March 30, 2015

Separation

Maybe it has always been this way ... I suspect it has always been this way. But interestingly, we're seeing trends in pricing, and in gross margins, that are hard to ignore.

Think Apple. They managed to bump the average selling price of a phone from $637 to $687, and posted 39% gross margins in the most recent quarter. By the way, they don't discount. No 20% off. No 40% off. No taking an additional 30% off after already taking 30% off.
Think Android. According to this source, iPhones sell, on average, for 2.7x the price that an Android phone sells for. $687 / 2.7 = $254.

In other words, Apple generates nearly twice as much gross margin dollars as Android does net sales dollars when selling the phone. Toss out Samsung, and it's likely everybody else selling Android phones is losing money.

This is what I would call "separation".

My catalog, e-commerce, and retail clients are dealing with separation ... separation anxiety, maybe.

If you are wondering what kind of promotion you should run to stimulate sales, you are in the process of being separated.

If you are wondering if you can get customers to pre-pay shipping and handling fees, you are in the process of being separated.

I'm not convinced that you have to be a luxury brand to separate from the pack. Yes, it helps. But if you sell something unique (product or customer service or a story or a combination of all of the above), you can charge a healthy gross margin.

Now, if you sell the same thing everybody else sells, then there is merciless competition. Somebody will always be able to offer a better promotion or a better price or better customer service. You've just been separated from the high gross margin businesses. Once you've been separated, you are stuck in a perpetual struggle to achieve "scale" in an effort to become big enough to generate enough profit to make your entire business model work. You've become Wal-Mart, or Amazon, without the breadth of assortment or infrastructure to effectively compete against Wal-Mart or Amazon.
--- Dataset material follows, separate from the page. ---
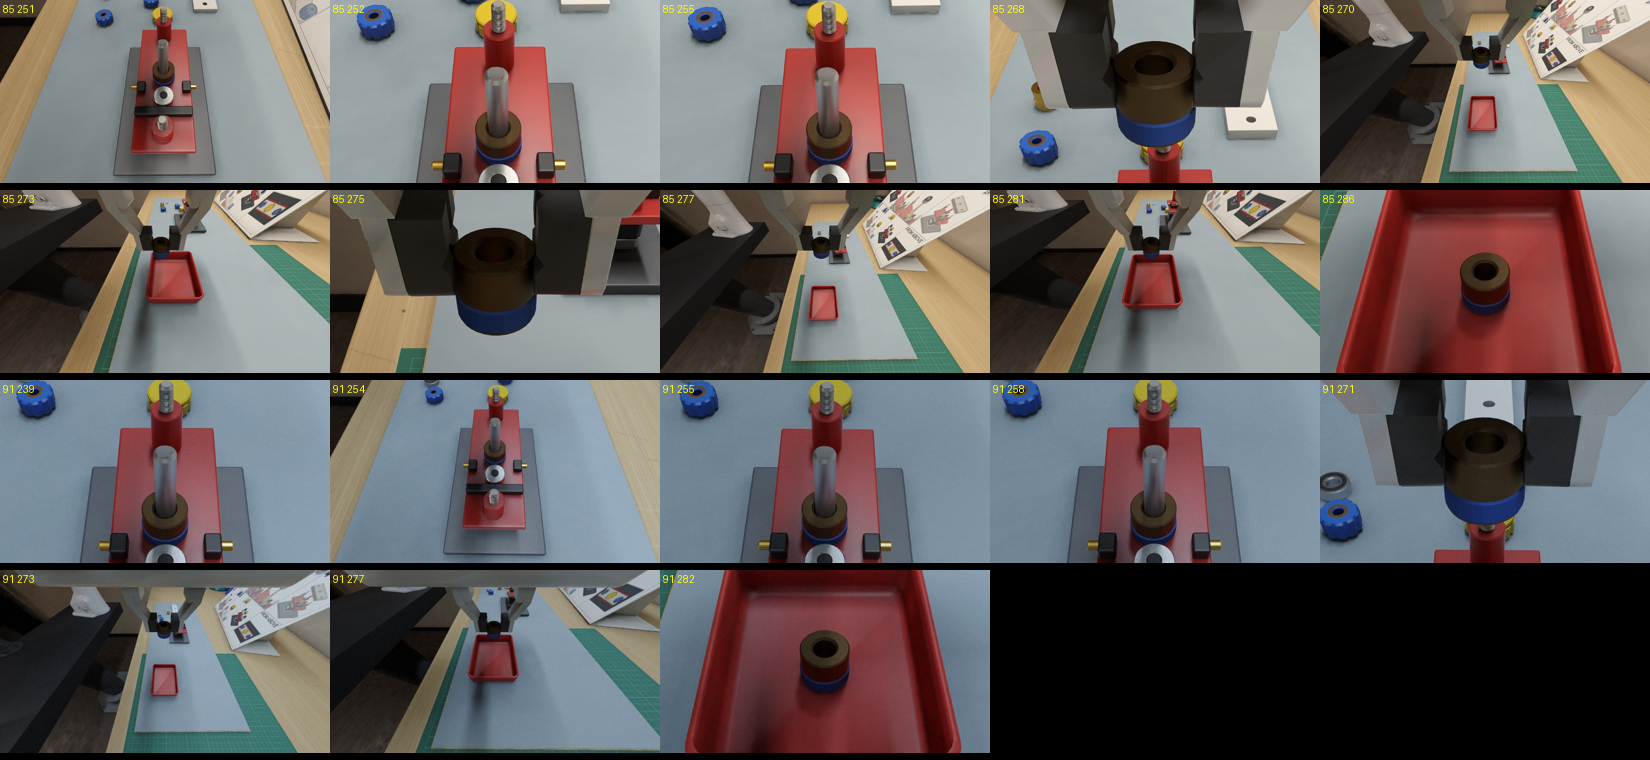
I hear odd comments all the time ... "If my pricing is the same as Amazon, then the customer will choose me." Why will the customer choose you? If pricing is the same, then the customer has an incentive to buy from Amazon (or Wal-Mart) simply because the product assortment is so much larger that the customer can bundle items from multiple categories for no additional work ... whereas if the customer buys from you, well, the customer has additional work to complete.

So, in another sense, the product assortment facilitates separation.

This ultimately separates businesses into four quadrants.


Where does your business fall, across this spectrum? Do you sell the same stuff Amazon sells, but have a smaller assortment than they have? Then you're in the upper left quadrant. And you're constantly under assault from the lower left quadrant.

I don't think you want to be in the upper left quadrant. But you already know that. It's easy to point the fact out. It's terribly hard to do something about it.

The upper left quadrant cannot support a high ad-to-sales ratio.

The upper left quadrant almost drives you into heavy discounts and promotions, to give the perception that your offering is valuable to the customer.

The upper right quadrant is where Apple resides. 

Amazon owns the lower left quadrant. So does Wal-Mart. If you sell stuff that can be purchased at Wal-Mart or Amazon, good luck. You are being separated.

A company like Nordstrom belongs in the lower right quadrant. Sure, they sell the same stuff somebody like Macy's might sell, but customer service enables the same handbag to be differentiated. This increases margins - Nordstrom moves to the lower right - Macy's moves to the lower left. This is why Nordstrom is 3x more profitable than Macy's on the same dollar of net sales.

Ponder the quadrant your business resides in.